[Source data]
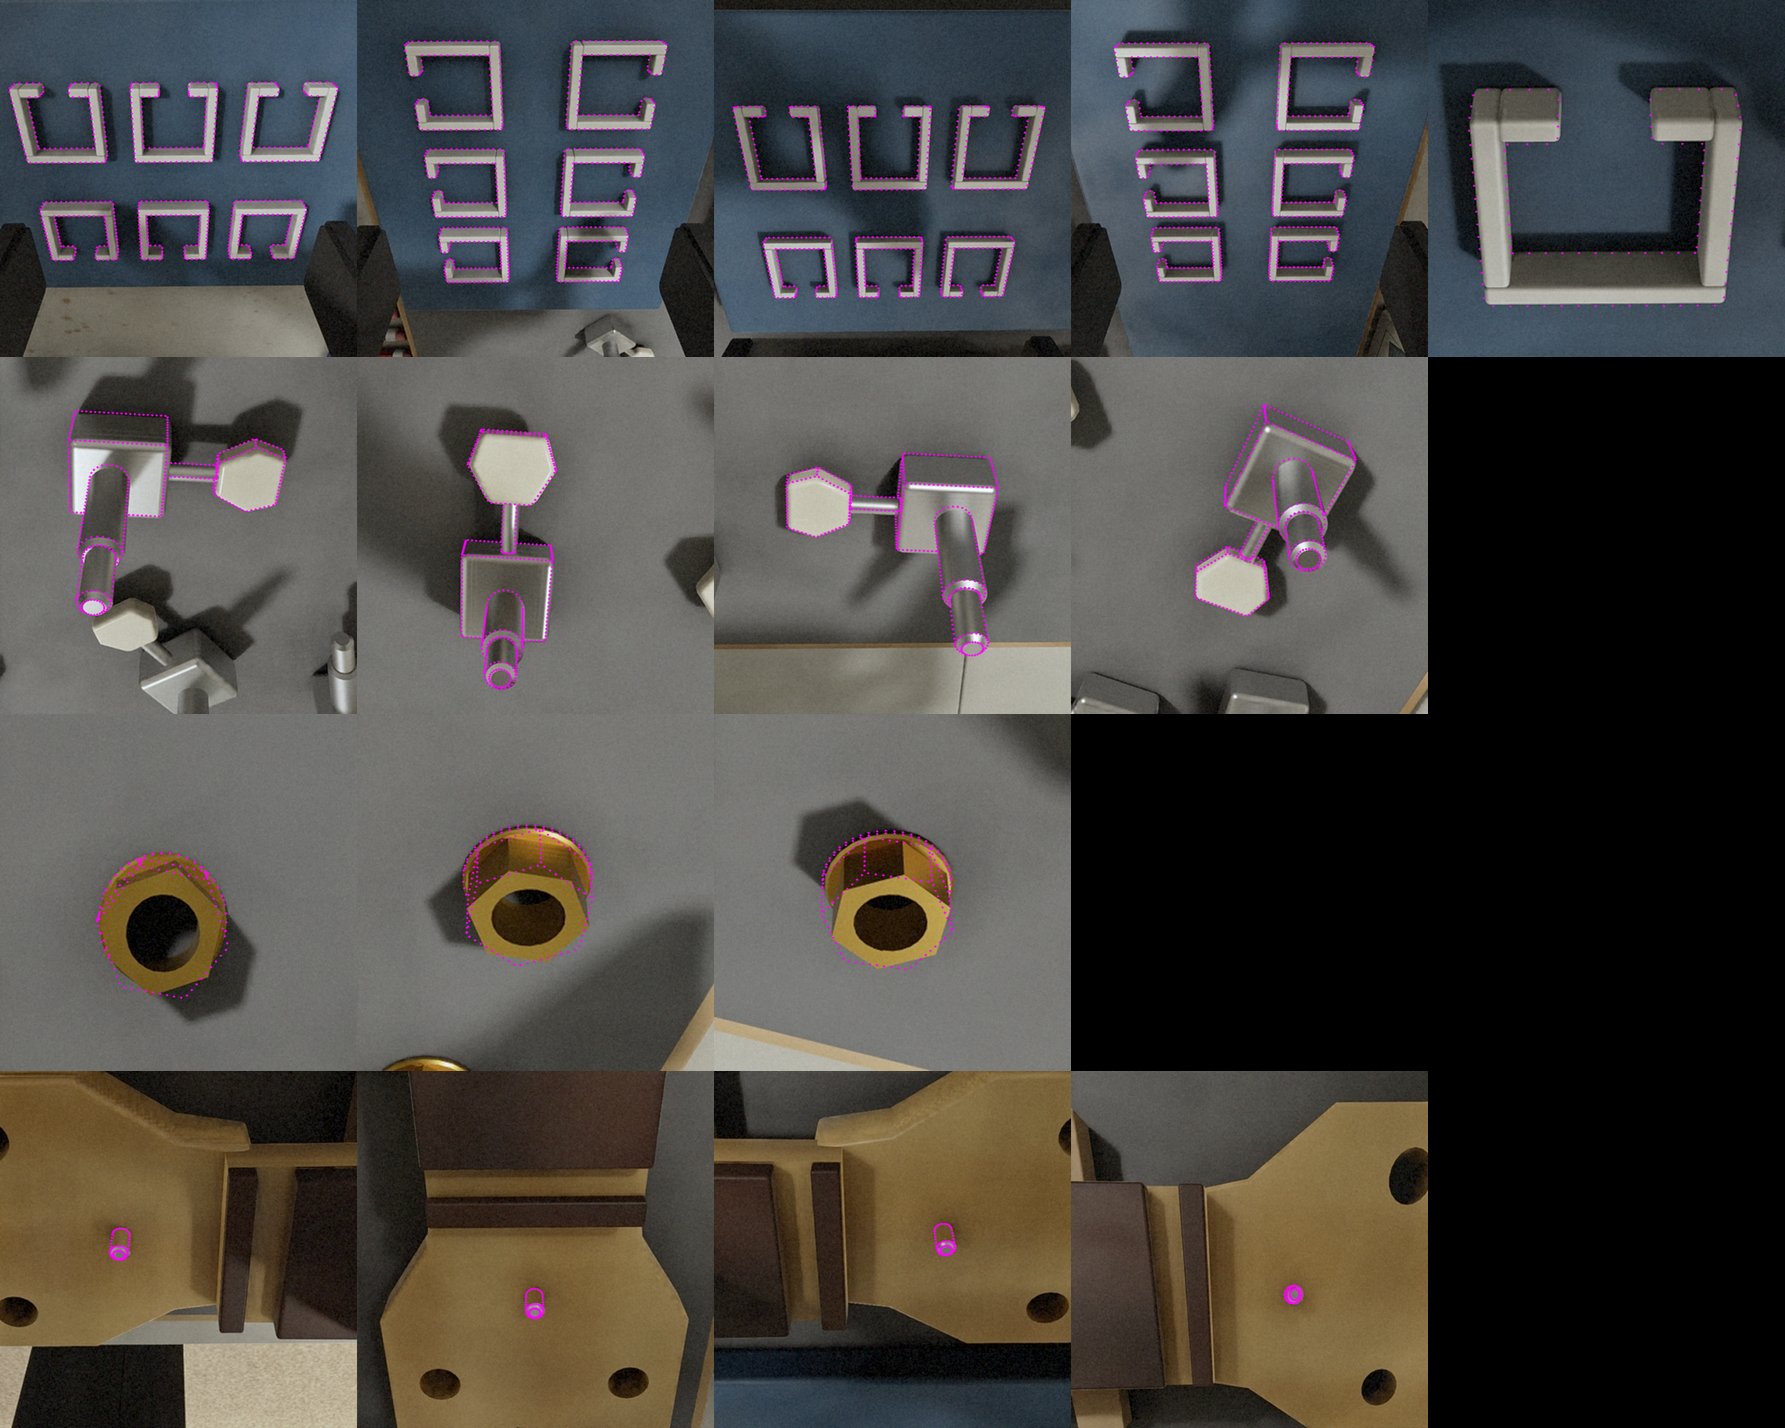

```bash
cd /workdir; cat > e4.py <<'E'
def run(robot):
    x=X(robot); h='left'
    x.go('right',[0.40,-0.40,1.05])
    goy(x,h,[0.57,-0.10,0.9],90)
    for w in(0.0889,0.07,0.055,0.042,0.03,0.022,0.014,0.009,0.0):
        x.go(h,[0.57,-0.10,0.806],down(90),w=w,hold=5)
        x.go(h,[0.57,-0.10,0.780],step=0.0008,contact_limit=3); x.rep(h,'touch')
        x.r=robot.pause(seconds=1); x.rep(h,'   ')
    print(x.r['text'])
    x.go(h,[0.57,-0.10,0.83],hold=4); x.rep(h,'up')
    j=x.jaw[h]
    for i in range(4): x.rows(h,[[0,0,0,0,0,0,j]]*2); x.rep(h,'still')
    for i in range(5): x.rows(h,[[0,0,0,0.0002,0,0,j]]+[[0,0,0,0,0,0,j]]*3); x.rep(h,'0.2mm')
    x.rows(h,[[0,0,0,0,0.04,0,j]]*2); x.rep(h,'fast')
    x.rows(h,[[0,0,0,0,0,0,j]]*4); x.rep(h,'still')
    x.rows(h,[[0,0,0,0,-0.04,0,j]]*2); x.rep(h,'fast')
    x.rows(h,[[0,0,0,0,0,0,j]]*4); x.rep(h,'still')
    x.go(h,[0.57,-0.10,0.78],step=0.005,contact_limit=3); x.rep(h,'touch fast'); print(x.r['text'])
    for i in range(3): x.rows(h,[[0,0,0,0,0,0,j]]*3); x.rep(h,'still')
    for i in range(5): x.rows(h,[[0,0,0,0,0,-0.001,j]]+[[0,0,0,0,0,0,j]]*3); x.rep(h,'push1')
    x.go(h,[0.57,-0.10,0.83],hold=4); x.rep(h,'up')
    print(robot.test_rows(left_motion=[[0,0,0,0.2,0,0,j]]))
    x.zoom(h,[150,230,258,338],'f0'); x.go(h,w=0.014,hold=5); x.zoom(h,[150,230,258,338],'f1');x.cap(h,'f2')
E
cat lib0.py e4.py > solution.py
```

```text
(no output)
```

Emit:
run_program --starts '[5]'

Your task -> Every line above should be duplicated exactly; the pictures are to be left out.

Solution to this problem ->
```bash
cd /workdir; cat > e4.py <<'E'
def run(robot):
    x=X(robot); h='left'
    x.go('right',[0.40,-0.40,1.05])
    goy(x,h,[0.57,-0.10,0.9],90)
    for w in(0.0889,0.07,0.055,0.042,0.03,0.022,0.014,0.009,0.0):
        x.go(h,[0.57,-0.10,0.806],down(90),w=w,hold=5)
        x.go(h,[0.57,-0.10,0.780],step=0.0008,contact_limit=3); x.rep(h,'touch')
        x.r=robot.pause(seconds=1); x.rep(h,'   ')
    print(x.r['text'])
    x.go(h,[0.57,-0.10,0.83],hold=4); x.rep(h,'up')
    j=x.jaw[h]
    for i in range(4): x.rows(h,[[0,0,0,0,0,0,j]]*2); x.rep(h,'still')
    for i in range(5): x.rows(h,[[0,0,0,0.0002,0,0,j]]+[[0,0,0,0,0,0,j]]*3); x.rep(h,'0.2mm')
    x.rows(h,[[0,0,0,0,0.04,0,j]]*2); x.rep(h,'fast')
    x.rows(h,[[0,0,0,0,0,0,j]]*4); x.rep(h,'still')
    x.rows(h,[[0,0,0,0,-0.04,0,j]]*2); x.rep(h,'fast')
    x.rows(h,[[0,0,0,0,0,0,j]]*4); x.rep(h,'still')
    x.go(h,[0.57,-0.10,0.78],step=0.005,contact_limit=3); x.rep(h,'touch fast'); print(x.r['text'])
    for i in range(3): x.rows(h,[[0,0,0,0,0,0,j]]*3); x.rep(h,'still')
    for i in range(5): x.rows(h,[[0,0,0,0,0,-0.001,j]]+[[0,0,0,0,0,0,j]]*3); x.rep(h,'push1')
    x.go(h,[0.57,-0.10,0.83],hold=4); x.rep(h,'up')
    print(robot.test_rows(left_motion=[[0,0,0,0.2,0,0,j]]))
    x.zoom(h,[150,230,258,338],'f0'); x.go(h,w=0.014,hold=5); x.zoom(h,[150,230,258,338],'f1');x.cap(h,'f2')
E
cat lib0.py e4.py > solution.py
```

```text
(no output)
```

Emit:
run_program --starts '[5]'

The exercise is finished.